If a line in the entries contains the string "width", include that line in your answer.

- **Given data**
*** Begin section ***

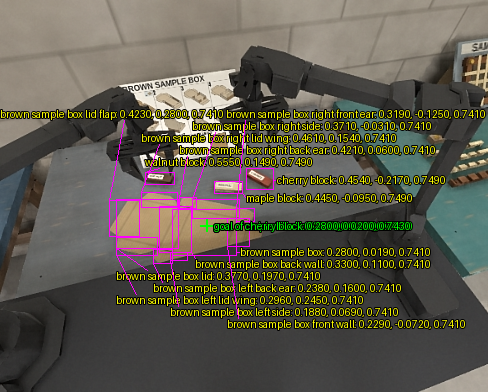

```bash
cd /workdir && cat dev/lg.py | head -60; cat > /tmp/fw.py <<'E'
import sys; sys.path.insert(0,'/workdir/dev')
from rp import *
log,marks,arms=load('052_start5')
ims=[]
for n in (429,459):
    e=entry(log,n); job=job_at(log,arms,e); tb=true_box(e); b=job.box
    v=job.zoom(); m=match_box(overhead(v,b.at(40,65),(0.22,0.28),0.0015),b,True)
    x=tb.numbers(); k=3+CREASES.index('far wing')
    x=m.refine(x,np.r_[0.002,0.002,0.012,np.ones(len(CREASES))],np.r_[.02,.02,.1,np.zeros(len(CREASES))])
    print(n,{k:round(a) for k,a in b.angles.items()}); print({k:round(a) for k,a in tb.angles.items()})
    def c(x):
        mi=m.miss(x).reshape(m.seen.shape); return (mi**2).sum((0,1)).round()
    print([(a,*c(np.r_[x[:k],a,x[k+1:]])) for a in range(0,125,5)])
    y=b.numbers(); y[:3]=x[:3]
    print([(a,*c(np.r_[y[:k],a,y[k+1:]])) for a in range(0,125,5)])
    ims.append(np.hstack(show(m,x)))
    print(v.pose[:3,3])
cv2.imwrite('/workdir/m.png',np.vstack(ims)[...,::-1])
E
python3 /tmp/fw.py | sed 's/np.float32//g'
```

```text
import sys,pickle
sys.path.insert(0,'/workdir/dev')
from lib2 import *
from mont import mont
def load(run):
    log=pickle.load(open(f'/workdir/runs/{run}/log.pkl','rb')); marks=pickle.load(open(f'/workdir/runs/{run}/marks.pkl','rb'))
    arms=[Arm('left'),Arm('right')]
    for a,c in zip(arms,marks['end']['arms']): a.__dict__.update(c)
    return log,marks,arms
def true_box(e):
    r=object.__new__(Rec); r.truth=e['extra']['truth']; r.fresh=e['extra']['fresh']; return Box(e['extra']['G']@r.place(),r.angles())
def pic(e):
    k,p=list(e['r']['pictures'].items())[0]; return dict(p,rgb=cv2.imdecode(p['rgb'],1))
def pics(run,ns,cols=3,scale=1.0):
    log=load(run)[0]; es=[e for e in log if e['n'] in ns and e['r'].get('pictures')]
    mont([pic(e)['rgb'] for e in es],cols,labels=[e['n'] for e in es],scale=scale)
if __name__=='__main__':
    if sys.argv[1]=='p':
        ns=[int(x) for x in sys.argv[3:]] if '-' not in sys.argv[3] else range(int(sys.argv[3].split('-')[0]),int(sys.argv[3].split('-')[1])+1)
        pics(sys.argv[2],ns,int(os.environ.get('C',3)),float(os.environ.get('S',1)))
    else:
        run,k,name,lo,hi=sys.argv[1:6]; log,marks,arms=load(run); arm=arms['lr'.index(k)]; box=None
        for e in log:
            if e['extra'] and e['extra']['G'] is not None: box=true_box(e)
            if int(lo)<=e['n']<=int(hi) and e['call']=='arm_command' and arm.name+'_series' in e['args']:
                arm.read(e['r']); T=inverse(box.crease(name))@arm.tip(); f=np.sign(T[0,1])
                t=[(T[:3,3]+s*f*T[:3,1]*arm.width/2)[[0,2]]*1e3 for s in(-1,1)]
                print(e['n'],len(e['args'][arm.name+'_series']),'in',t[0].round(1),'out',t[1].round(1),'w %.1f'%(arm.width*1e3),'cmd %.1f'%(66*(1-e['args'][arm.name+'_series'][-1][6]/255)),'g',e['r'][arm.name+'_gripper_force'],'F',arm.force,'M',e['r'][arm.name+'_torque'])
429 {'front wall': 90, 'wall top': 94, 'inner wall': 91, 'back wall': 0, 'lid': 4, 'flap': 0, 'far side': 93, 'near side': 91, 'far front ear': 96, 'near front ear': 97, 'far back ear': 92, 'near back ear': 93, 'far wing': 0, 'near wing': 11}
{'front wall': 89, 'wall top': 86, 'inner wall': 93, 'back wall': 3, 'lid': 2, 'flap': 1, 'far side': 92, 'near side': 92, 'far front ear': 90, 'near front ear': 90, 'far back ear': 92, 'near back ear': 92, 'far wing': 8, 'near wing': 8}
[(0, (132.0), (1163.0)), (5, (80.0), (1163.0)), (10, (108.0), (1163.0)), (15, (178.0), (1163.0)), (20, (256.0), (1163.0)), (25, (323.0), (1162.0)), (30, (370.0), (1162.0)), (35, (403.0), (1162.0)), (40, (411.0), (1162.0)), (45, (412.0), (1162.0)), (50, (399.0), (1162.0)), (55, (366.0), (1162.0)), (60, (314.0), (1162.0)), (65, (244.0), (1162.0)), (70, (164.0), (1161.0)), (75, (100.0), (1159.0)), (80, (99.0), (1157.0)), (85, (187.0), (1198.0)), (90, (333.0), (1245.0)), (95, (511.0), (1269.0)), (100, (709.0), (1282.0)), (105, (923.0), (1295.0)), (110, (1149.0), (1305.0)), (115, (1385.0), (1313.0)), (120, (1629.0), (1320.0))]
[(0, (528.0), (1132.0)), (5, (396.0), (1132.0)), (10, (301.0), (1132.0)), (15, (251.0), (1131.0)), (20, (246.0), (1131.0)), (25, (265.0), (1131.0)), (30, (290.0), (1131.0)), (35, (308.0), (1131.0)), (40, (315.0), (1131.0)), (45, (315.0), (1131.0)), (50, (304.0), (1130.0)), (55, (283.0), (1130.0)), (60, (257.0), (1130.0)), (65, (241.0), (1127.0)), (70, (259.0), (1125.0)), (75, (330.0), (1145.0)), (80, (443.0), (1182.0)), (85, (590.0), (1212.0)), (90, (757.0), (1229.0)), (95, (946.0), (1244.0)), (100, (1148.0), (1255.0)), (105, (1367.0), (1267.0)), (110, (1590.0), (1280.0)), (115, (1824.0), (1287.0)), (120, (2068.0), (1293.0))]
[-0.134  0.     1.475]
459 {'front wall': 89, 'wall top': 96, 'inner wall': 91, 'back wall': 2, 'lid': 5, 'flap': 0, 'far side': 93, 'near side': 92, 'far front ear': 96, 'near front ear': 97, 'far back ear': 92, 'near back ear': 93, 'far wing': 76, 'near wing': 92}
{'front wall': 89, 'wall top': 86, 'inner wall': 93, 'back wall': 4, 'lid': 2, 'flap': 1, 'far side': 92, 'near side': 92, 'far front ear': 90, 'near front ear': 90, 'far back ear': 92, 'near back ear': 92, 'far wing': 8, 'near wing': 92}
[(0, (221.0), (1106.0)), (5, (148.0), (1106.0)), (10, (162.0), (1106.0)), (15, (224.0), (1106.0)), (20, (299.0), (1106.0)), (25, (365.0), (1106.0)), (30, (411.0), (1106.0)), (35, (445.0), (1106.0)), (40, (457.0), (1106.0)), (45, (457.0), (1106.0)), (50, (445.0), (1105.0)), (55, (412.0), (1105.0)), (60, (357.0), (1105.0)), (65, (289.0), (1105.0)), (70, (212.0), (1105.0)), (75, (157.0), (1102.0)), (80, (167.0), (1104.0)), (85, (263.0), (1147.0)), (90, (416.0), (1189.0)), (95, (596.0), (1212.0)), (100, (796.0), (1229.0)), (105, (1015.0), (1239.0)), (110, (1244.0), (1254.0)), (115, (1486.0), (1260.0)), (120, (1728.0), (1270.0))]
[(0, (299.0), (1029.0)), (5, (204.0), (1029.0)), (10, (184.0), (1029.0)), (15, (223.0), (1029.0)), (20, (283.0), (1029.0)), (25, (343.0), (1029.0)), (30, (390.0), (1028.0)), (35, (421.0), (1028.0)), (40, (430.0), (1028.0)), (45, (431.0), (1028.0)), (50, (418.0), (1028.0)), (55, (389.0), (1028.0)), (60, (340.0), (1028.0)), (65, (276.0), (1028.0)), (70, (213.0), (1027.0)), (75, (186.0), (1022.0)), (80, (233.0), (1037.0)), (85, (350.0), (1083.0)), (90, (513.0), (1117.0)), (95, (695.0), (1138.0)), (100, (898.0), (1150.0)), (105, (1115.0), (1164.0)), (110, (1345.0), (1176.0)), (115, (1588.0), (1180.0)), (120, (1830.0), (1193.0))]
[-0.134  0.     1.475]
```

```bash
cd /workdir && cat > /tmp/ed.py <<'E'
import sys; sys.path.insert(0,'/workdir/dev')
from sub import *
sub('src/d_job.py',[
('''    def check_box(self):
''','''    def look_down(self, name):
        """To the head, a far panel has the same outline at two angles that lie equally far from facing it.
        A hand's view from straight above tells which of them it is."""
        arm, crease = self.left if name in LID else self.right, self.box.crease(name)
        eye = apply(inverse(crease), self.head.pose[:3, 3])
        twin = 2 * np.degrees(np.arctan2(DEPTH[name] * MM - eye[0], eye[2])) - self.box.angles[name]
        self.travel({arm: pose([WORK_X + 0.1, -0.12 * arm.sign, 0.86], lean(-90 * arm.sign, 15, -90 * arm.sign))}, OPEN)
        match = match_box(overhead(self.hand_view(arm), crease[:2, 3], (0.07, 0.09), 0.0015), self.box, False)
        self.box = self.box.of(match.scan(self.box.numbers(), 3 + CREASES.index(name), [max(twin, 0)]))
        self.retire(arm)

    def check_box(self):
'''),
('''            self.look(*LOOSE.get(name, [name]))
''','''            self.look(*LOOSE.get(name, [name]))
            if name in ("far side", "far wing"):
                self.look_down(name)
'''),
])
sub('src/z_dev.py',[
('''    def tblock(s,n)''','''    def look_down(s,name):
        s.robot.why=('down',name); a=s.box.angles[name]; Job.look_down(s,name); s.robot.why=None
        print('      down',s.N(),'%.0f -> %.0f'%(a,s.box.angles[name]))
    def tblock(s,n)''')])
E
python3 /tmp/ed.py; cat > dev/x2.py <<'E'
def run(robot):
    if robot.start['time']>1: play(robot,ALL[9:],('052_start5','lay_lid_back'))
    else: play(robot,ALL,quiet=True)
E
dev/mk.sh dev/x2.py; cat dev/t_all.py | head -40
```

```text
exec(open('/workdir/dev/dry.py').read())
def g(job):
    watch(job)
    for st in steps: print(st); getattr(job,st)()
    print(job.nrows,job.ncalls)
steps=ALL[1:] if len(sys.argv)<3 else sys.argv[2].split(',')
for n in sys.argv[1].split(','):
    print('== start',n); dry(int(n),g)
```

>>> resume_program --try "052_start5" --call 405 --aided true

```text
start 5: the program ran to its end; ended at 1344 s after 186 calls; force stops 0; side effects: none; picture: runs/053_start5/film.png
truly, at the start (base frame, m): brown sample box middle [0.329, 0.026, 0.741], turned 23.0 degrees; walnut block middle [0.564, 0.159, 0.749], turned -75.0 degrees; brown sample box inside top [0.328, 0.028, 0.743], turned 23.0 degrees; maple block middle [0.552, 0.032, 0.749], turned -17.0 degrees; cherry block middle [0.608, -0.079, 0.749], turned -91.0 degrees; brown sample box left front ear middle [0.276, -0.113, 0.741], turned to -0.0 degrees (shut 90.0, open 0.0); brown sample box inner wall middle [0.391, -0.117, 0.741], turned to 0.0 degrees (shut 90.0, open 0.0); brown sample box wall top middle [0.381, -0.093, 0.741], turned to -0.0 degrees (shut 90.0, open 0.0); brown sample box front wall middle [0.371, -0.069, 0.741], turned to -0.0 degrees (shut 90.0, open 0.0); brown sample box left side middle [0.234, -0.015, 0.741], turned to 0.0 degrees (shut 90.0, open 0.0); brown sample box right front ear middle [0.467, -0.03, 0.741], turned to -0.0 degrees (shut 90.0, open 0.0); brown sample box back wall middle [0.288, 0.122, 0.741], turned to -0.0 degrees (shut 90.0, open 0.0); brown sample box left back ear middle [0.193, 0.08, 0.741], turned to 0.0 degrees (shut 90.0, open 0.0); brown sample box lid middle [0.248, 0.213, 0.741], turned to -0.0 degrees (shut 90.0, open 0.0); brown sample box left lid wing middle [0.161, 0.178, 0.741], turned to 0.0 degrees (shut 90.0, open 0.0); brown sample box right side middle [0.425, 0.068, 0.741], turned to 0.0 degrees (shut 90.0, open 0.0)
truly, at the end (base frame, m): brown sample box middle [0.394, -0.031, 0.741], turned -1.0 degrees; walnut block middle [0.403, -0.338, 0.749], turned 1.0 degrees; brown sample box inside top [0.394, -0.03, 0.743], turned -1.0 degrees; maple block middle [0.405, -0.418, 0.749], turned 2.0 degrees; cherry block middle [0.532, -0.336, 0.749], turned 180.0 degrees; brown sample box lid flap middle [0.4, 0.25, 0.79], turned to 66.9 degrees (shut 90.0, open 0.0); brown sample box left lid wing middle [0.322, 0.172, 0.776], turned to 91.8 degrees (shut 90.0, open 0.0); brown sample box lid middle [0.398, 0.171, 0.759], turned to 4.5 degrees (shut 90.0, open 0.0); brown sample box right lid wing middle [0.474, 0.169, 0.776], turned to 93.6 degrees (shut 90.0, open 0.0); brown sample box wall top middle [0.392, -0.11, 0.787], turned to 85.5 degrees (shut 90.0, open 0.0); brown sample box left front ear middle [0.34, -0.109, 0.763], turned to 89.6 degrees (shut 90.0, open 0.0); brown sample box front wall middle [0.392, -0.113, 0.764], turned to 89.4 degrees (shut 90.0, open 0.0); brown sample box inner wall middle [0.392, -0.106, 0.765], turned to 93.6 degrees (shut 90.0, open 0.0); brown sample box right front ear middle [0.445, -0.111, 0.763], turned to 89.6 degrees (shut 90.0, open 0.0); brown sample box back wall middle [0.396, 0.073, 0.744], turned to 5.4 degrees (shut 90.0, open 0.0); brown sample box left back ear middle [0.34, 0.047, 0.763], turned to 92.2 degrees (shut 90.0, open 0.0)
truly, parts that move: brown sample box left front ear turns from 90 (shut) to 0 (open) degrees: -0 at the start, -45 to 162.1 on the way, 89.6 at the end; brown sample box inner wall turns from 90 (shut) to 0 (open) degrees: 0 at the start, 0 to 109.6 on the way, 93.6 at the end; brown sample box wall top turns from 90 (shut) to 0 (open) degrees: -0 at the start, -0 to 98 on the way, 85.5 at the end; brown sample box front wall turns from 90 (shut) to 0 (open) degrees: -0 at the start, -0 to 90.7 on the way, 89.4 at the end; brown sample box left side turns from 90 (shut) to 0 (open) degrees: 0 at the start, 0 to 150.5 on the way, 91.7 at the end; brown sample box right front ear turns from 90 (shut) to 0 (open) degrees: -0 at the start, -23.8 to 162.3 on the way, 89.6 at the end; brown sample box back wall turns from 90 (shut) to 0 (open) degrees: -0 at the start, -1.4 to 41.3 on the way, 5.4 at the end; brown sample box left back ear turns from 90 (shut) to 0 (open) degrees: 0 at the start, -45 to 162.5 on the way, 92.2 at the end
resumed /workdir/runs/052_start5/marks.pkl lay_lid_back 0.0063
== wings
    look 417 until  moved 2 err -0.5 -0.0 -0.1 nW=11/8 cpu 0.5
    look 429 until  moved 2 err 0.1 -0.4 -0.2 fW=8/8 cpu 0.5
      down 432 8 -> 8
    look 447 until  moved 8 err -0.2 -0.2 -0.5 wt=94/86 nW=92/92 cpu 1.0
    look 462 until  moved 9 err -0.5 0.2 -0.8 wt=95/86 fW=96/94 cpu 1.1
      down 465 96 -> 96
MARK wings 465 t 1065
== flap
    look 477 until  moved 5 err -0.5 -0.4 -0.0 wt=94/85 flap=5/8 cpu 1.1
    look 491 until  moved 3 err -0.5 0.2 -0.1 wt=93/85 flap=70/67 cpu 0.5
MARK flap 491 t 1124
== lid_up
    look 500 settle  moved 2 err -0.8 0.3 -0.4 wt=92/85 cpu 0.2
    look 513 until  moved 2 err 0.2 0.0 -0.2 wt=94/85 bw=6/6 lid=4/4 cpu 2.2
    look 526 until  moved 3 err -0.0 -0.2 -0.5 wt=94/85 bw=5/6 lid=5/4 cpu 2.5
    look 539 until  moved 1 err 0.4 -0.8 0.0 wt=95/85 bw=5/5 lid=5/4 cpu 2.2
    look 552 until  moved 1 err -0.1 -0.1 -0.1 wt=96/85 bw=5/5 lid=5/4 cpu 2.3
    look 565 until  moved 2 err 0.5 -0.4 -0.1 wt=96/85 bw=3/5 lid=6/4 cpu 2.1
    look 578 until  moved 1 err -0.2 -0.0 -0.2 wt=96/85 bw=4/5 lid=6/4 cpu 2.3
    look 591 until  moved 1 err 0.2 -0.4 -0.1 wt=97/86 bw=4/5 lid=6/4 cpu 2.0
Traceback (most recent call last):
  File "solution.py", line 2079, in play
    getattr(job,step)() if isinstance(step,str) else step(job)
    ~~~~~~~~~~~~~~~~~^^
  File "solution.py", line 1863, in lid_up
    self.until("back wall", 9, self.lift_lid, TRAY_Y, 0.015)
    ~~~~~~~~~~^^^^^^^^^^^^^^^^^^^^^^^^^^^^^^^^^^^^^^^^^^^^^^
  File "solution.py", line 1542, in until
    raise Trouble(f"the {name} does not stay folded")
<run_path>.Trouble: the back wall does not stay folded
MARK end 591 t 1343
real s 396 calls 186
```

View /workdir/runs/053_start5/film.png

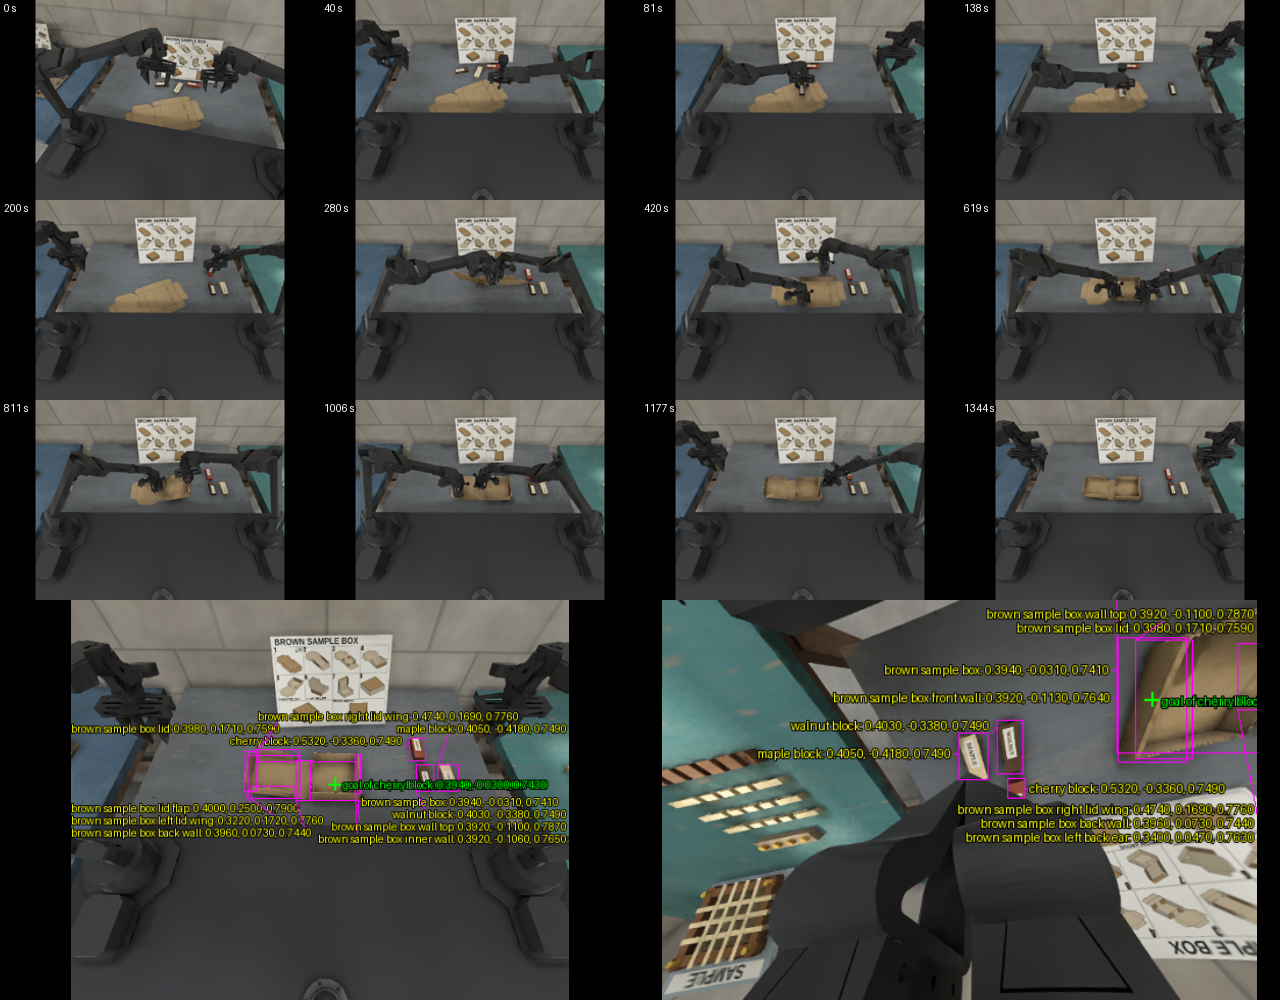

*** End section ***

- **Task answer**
                t=[(T[:3,3]+s*f*T[:3,1]*arm.width/2)[[0,2]]*1e3 for s in(-1,1)]
                print(e['n'],len(e['args'][arm.name+'_series']),'in',t[0].round(1),'out',t[1].round(1),'w %.1f'%(arm.width*1e3),'cmd %.1f'%(66*(1-e['args'][arm.name+'_series'][-1][6]/255)),'g',e['r'][arm.name+'_gripper_force'],'F',arm.force,'M',e['r'][arm.name+'_torque'])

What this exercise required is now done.